The registration fee was set at $150 per port, with the fee revenue going to purchasing metering equipment and staffing.
There are exceptions for chargers installed before 2023 and “private use chargers,” which must have a means to prevent public access digitally or physically.
However, the department has since pushed the registration deadline from January to July to allow time for more dialogue between itself, the EV industry and consumers.
And an emergency action requested by the Department of Agriculture would change the fee to $75 starting May 15 and expiring on Nov. 10. With an average of three ports per station in Maryland, owners could see $225 in fees per year if the emergency action is approved by the Joint Committee on Administrative, Executive and Legislative Review.
While large EV networks such as Tesla or ChargePoint can likely take the hit, smaller companies like Borkowski’s face more difficulty.
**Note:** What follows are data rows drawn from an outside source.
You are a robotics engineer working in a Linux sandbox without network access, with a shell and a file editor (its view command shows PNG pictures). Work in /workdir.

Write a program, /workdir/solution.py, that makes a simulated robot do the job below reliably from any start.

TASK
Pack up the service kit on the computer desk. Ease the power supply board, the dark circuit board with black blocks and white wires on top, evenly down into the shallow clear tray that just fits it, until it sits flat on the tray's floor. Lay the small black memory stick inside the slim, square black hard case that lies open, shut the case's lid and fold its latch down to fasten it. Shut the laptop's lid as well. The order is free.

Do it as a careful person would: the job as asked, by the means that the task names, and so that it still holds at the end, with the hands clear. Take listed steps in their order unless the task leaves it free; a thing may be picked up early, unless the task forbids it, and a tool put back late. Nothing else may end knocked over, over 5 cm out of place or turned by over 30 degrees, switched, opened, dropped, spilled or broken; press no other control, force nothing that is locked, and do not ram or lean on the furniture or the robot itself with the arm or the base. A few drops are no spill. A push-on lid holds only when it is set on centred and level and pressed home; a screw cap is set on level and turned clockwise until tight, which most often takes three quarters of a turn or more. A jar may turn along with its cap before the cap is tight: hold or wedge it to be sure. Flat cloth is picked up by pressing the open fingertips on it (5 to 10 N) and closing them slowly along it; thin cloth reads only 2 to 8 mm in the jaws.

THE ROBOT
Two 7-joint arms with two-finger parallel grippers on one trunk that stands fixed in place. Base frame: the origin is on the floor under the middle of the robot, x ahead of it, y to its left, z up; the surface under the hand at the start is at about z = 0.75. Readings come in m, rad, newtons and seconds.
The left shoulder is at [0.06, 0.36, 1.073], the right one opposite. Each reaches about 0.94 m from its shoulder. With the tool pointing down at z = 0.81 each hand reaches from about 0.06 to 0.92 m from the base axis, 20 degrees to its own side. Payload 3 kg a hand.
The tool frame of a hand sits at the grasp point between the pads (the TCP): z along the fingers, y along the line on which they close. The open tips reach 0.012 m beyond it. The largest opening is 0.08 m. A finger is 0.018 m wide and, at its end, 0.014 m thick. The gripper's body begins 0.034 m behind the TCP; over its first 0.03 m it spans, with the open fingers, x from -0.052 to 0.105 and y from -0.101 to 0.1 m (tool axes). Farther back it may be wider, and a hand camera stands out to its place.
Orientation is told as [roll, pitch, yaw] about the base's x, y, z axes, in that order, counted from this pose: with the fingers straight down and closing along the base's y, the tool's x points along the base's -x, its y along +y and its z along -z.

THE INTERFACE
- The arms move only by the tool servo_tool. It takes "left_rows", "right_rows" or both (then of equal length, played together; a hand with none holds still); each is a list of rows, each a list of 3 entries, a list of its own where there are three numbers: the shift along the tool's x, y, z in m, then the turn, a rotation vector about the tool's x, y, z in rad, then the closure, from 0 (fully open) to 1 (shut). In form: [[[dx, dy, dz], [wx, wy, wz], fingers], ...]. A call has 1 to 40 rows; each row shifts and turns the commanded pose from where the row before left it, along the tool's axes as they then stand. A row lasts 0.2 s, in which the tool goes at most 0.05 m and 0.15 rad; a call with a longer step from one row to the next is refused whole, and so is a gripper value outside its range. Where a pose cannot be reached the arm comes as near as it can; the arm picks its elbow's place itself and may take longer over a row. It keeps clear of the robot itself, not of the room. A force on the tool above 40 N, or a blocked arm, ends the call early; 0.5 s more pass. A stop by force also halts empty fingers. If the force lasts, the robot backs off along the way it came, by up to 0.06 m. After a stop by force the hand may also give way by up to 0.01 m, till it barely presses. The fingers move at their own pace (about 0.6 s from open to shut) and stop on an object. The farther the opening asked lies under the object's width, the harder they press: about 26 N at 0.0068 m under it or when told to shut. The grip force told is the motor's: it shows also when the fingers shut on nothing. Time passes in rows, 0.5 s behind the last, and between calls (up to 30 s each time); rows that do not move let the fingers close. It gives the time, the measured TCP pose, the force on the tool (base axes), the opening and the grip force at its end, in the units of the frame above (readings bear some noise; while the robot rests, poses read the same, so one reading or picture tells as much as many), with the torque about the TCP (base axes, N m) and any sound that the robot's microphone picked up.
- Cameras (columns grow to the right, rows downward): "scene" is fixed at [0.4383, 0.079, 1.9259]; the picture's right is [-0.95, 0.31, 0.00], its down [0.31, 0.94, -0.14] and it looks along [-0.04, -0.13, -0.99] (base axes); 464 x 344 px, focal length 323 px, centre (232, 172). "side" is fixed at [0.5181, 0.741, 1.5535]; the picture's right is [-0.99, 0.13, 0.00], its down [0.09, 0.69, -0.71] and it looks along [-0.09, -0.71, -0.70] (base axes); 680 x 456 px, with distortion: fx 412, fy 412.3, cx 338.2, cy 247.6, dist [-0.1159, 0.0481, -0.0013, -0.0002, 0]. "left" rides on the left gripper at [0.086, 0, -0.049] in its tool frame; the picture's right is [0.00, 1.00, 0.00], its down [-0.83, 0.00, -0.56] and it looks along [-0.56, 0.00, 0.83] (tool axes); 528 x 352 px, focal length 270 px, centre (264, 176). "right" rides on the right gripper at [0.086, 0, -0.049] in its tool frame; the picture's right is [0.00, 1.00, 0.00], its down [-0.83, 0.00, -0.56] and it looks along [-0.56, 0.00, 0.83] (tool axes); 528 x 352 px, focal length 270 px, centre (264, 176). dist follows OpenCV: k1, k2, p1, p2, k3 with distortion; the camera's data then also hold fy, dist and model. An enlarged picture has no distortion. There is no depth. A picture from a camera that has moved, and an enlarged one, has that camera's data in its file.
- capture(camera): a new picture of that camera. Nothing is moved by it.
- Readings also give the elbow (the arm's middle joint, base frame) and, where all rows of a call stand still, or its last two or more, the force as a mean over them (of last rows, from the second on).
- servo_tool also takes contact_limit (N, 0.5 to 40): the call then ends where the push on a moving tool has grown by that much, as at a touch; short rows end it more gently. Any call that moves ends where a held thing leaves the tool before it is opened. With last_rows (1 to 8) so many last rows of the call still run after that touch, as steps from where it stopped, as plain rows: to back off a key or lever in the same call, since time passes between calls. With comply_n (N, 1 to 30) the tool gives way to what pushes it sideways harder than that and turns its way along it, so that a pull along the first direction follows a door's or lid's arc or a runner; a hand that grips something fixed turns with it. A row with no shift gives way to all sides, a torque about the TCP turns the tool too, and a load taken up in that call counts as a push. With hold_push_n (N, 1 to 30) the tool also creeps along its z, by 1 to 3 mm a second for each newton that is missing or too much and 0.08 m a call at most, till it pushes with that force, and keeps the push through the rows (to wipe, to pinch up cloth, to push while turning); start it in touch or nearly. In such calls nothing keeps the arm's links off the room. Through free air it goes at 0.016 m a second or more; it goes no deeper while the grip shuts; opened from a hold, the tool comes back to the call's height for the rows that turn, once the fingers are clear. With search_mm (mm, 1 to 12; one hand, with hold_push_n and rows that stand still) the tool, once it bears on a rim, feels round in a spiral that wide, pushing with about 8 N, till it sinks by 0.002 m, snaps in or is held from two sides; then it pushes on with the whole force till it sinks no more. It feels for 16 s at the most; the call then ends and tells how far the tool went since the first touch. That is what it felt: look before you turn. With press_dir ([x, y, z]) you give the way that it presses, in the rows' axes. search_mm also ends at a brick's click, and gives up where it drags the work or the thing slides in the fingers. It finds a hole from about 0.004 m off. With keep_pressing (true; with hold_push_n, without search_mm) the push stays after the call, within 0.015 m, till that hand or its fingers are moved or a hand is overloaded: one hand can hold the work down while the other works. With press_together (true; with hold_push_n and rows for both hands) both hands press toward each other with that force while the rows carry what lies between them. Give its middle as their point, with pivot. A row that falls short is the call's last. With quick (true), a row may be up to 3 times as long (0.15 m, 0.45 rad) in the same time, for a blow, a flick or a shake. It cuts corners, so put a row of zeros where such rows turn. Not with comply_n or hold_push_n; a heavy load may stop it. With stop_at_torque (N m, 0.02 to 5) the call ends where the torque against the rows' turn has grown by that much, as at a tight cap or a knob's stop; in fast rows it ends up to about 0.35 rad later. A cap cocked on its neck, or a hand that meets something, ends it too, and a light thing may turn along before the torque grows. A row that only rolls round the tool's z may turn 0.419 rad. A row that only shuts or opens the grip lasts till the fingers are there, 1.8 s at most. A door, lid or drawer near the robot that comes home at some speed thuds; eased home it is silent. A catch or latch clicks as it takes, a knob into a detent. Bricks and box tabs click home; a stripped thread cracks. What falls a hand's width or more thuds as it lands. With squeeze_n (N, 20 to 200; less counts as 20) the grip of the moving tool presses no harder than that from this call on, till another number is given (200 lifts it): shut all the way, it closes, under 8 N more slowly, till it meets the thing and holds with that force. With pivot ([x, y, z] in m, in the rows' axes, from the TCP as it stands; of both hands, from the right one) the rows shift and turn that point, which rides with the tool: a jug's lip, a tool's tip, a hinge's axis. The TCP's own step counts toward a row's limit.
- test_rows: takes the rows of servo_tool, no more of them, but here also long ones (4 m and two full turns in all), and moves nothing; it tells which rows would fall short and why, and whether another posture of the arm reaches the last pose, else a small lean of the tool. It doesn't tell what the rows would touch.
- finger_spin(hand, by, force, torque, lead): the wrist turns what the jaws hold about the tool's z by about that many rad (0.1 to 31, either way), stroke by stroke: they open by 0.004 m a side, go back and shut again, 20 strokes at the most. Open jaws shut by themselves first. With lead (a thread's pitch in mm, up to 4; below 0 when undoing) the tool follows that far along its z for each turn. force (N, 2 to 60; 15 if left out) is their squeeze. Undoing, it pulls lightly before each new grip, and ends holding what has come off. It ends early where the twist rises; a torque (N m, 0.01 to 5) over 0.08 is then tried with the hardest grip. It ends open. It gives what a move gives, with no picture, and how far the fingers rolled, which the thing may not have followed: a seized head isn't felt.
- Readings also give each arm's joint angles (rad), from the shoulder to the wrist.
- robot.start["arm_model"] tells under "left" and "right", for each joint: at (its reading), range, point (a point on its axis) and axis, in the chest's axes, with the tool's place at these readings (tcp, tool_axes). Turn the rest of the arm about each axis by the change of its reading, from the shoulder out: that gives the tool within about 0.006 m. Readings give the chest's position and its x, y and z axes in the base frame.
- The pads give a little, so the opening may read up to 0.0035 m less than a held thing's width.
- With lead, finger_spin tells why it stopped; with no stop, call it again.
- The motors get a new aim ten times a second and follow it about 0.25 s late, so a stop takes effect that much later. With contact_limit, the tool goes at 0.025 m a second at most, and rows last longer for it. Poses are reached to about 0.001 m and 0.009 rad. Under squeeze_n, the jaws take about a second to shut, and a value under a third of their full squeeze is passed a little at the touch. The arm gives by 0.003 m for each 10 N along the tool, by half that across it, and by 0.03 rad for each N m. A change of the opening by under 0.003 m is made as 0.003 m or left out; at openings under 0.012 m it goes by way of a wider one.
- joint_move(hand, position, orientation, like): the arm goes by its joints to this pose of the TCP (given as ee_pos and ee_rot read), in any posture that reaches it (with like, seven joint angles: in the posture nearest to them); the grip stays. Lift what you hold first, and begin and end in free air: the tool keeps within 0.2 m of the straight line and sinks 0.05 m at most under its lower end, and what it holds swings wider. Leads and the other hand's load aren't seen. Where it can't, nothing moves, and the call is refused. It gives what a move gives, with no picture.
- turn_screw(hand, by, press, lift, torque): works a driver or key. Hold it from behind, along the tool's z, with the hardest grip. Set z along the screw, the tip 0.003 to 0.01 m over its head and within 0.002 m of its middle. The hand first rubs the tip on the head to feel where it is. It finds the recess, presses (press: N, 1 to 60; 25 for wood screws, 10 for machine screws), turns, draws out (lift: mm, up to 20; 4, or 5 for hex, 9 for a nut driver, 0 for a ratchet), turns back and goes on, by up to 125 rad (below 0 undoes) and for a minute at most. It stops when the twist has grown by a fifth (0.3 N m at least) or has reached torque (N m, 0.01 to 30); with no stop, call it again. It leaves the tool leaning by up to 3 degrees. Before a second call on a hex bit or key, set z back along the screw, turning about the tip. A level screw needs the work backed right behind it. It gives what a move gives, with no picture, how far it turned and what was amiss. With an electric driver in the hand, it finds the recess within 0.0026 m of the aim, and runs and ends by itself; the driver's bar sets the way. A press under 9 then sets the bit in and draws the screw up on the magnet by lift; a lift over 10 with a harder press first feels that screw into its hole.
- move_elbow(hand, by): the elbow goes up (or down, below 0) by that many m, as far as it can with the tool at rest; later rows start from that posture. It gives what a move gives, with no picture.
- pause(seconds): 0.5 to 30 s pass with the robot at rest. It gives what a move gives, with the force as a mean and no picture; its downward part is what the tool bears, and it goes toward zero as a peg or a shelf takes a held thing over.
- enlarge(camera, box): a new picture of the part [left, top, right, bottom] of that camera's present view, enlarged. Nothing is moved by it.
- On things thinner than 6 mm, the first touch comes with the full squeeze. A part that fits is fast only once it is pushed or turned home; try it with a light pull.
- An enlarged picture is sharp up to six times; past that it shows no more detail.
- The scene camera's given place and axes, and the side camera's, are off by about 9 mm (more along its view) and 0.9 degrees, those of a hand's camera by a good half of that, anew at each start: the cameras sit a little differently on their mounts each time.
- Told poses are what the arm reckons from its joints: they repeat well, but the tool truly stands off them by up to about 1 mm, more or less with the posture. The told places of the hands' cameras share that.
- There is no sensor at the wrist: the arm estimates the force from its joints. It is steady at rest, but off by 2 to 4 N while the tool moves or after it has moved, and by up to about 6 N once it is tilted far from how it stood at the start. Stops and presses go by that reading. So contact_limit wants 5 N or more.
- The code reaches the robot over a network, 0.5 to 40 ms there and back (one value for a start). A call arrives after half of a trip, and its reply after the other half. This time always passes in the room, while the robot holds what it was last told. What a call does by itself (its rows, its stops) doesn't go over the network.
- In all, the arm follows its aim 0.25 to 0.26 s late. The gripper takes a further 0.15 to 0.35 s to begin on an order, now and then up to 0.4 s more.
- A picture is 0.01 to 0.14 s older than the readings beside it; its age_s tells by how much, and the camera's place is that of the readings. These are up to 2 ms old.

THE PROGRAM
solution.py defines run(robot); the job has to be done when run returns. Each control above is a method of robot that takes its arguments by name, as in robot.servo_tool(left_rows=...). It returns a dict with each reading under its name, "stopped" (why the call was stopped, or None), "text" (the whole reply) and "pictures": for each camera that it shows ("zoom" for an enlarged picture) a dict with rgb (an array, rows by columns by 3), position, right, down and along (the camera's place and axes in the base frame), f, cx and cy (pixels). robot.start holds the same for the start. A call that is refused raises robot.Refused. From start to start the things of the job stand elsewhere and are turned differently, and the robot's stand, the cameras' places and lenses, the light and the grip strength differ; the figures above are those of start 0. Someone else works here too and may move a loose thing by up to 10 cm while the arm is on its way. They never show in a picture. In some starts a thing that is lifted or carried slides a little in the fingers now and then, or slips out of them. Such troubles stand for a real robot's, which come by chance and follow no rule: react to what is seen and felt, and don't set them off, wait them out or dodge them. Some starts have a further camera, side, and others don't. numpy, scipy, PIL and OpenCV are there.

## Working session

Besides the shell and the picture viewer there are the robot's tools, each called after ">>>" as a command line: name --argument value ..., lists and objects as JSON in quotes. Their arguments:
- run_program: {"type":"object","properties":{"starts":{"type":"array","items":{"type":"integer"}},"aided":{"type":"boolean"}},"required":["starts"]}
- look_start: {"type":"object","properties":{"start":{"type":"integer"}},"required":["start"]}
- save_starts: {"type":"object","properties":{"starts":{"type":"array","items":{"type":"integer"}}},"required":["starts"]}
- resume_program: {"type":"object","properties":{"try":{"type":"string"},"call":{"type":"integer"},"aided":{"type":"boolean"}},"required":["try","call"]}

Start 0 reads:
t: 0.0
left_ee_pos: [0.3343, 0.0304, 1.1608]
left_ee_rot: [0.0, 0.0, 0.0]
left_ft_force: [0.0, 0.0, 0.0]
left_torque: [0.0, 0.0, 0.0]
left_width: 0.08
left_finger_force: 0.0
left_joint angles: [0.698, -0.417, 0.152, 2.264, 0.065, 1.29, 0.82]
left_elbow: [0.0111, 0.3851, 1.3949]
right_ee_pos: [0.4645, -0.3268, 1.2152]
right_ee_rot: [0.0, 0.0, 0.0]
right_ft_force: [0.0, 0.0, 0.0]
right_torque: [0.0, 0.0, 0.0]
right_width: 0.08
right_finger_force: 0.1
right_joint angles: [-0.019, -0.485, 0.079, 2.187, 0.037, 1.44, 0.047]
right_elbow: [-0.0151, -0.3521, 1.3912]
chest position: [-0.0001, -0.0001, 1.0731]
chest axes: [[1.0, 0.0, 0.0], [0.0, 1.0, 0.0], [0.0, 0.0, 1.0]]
“Right now we’re still in early adoption. We don’t have clients. We don’t even have EVs to actually generate revenue to break even,” Borkowski said. “Do I scale back and let the residents suffer, meaning they’re going to be fighting for the little chargers I’m going to install?”
But for Parsons, what really matters is for the state to continue expanding its charging network so that EV drivers can get from point A to point B.
“The point is that we just need more chargers, not less opportunity,” she said. “So anything that drives the process backwards is a bad thing.”